This Order bars Curtis Marchand, III, from association with a broker-dealer, based on his felony conviction. Marchand, who had been associated with a broker-dealer that operated as a boiler room, was convicted of conspiracy to commit securities fraud.

I. BACKGROUND

The Securities and Exchange Commission (Commission) issued its Order Instituting Proceedings (OIP) in this matter on February 15, 2002, pursuant to Section 15(b) of the Securities Exchange Act of 1934 (Exchange Act). The OIP alleges that Curtis Marchand, III, was associated with a broker-dealer from June 1993 to November 1995, and was convicted of conspiracy to commit securities fraud. Marchand was served with the OIP on March 25, 2002. He failed to file an Answer, due twenty days after he was served. See 17 C.F.R. § 201.220(b); OIP at 5. The Division of Enforcement (Division) has filed a Motion for Default, asking that Marchand be barred from association with any broker or dealer. A respondent who fails to file an Answer to the OIP may be deemed to be in default, and the administrative law judge may determine the proceeding against him. See 17 C.F.R. §§ 201.155(a), .220(f). On April 16, Marchand was ordered to show cause by April 26 why he should not be held in default and barred from association with any broker or dealer. He did not respond.

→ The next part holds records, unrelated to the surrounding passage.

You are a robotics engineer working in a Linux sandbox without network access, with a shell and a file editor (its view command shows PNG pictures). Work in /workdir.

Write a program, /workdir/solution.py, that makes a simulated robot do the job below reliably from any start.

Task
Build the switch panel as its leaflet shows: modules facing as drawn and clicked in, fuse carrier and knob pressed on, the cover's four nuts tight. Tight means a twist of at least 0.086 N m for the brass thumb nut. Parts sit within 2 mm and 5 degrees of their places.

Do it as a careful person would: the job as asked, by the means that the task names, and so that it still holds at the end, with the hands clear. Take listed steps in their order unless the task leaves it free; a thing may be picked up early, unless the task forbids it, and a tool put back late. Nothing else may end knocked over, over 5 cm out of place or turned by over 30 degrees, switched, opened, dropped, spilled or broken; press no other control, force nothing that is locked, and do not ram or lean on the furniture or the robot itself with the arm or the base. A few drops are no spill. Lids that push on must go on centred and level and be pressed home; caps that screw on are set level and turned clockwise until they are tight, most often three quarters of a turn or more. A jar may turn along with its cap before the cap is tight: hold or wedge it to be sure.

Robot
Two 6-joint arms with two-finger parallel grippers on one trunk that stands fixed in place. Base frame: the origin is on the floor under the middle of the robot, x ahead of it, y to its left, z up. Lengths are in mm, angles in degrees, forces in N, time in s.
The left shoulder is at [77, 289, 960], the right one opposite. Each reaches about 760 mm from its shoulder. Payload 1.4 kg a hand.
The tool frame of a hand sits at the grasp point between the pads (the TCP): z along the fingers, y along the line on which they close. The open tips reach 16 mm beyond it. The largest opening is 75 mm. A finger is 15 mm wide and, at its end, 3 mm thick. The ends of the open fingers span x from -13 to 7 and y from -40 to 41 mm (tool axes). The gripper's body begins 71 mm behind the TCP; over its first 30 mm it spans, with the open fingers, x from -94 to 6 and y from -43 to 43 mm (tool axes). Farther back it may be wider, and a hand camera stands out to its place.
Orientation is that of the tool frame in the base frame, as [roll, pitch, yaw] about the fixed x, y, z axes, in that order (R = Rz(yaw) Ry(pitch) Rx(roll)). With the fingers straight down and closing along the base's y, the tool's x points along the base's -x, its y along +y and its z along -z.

Marchand is in default because he failed to file an Answer or otherwise to defend the proceeding. See 17 C.F.R. §§ 201.155(a)(2), .220(f). Accordingly, the undersigned finds that the allegations in the OIP as to Marchand are true. The findings of fact and conclusions of law made in this order as to Marchand are not binding on any other person in this proceeding.

II. FINDINGS OF FACT

Marchand was employed as a registered representative, manager, assistant branch manager, and regional vice president from June 1993 to November 1995 at a registered broker-dealer, L.C. Wegard & Co., Inc. (Wegard). Wegard operated as a boiler room, and Marchand and others participated in a conspiracy to commit securities fraud by inducing unsuspecting investors to purchase speculative high-risk securities through the use of fraudulent and deceptive sales practices. Marchand was convicted of conspiracy to commit securities fraud on July 13, 2000. See United States v. Marchand, No. 97-647-06 (D. N.J. July 13, 2000).

III. CONCLUSIONS OF LAW

Marchand has been convicted, within ten years of the commencement of this proceeding, of "conspiracy to commit" a felony that "involves the purchase or sale of any security" and also "arises out of the conduct of the business of a broker [or] dealer" within the meaning of Sections 15(b)(4)(B) and 15(b)(6)(A)(ii) of the Exchange Act. His unlawful conduct was recurring and egregious. There are no mitigating circumstances.

IV. SANCTION

The Division requests that Marchand be barred from association with any broker or dealer. This sanction will serve the public interest and the protection of investors, pursuant to Sections 15(b) and 19(h) of the Exchange Act, and accords with Commission precedent and the sanction considerations set forth in Steadman v. SEC, 603 F.2d 1126, 1140 (5th Cir. 1979).

V. ORDER

IT IS ORDERED that CURTIS MARCHAND, III, IS BARRED from association with any broker or dealer.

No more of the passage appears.